Sounds like it would appeal to lovers of A Million Little Pieces.
  LibrarianDest | Jan 3, 2024 |
Ok, I cannot believe that this books is by the same person who wrote Liar's Club.

Maybe my literary standards are just much higher now, but this book was really awful.

It is a memoir about Mary's life after she basically becomes an alcoholic and then enters a 12 step program and finds God. I really didn't like anything about the book. First, she narrates a LOT. You know the adage - - show, don't tell. Well, she's a teller if ever I saw one.

She's also overly addicted to metaphors and similes. In fiction, usually an author who does this has a literary tone to the book and the language works with the subject matter. When the subject matter is alcoholism, I just think straightforward prose would work so much better.

My biggest criticism however is that the book is just boring. None of the characters are developed other than her and her husband. Her husband was by far the most interesting, and we truthfully don't get enough of him. Everyone else sort of floats in and out of the narration . . .and then, she tells us they've died or whatnot, and all I can think is "who cares?".

When I started the book I had a bad feeling. The more I read the worse it got. The last twenty percent was just abysmal, and I had to force myself to care about the fact that she finally found God.

I know I'm making the plot sound more interesting than it is. Trust me, there are many great memoirs about substance abuse. I can recommend several. This book makes A Million Little Pieces seem like a MASTERPIECE. I mean that may have been falsified, but it makes you feel something.

However, if you need something on your nightstand to put you to sleep . . .then Lit would be perfect. ( )
  Anita_Pomerantz | Mar 23, 2023 |
The hird in the trilogy of Mary Karr's memoirs. Her writing is as honest about her family and personal struggles--perhaps as honest a writer as you will hope to ever read. She is a genius at memoir and infuses her story with poetic descriptions that are force you to slow down and appreciate. Her poetic descriptions are pleasing even when she is describing some horror of her history. An inspirational writer with an inspirational story.
( )
  kropferama | Jan 1, 2023 |
I loved having Mary Karr read this to me (audiobook).
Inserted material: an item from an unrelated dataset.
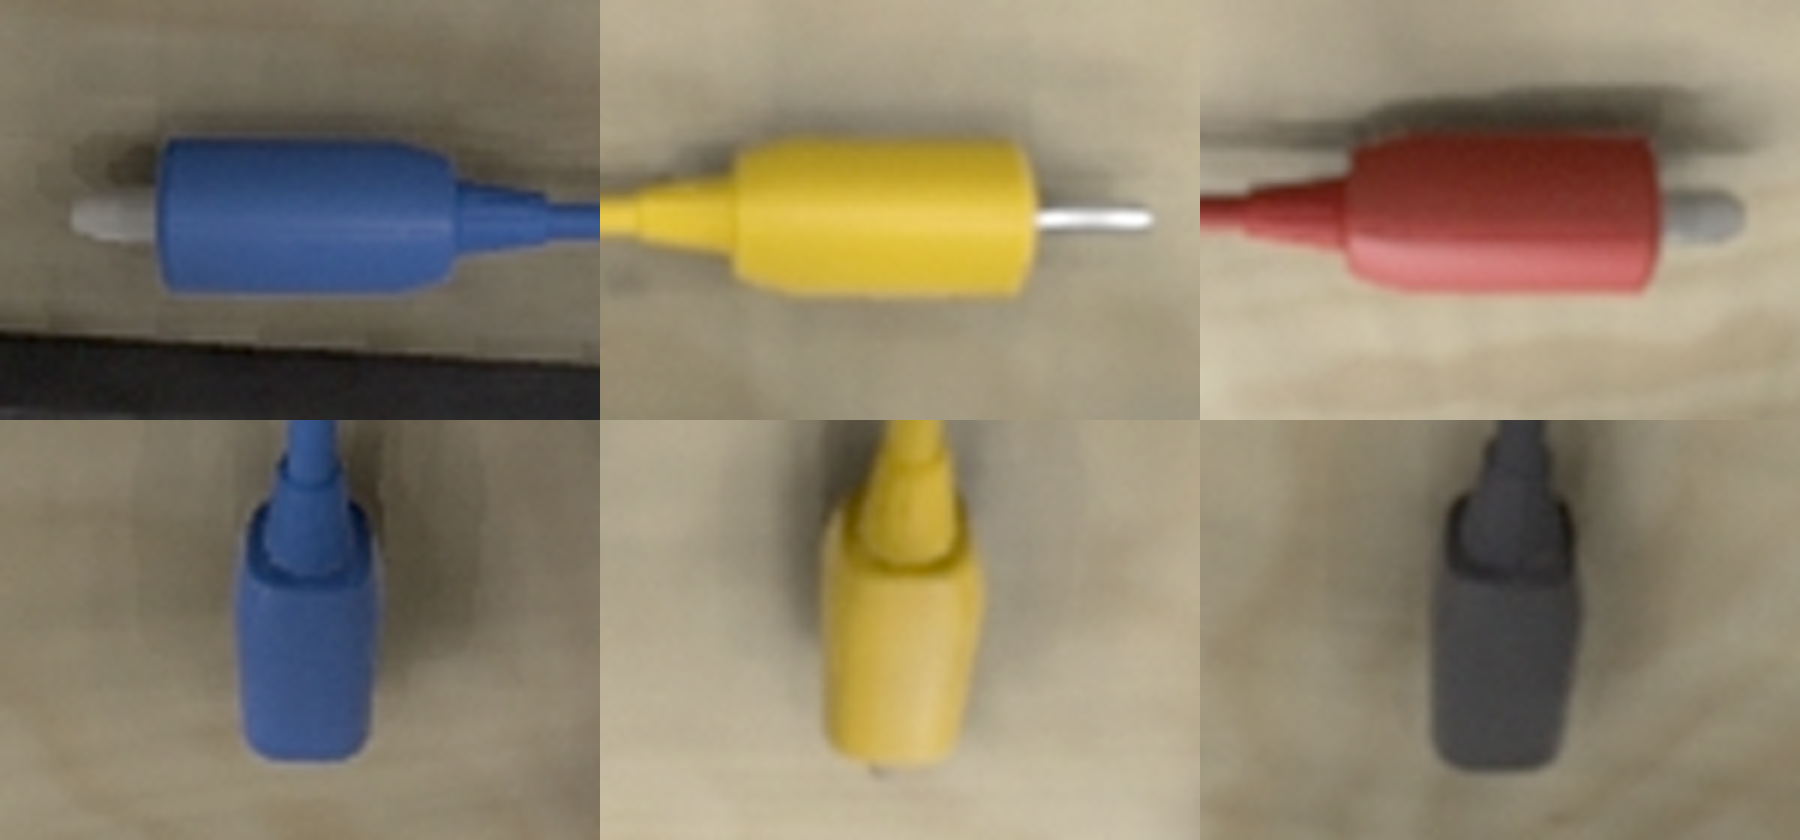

Her voice captures the wit and sorrow that balance "Lit" beautifully. Alcoholism, depression, and writing - they've become the trilogy of doom for so many talented writers. Karr shows us - without pity - how she got to such a dark place in her life, and her ascent toward recovery and a begrudging, but well-earned faith.

I love her candor, her cards-on-the-table confessional approach to her work and her demons, and how she had to reconcile her past (two alcoholic parents) to salvage her future (doing the best she could for her son in her efforts to recover).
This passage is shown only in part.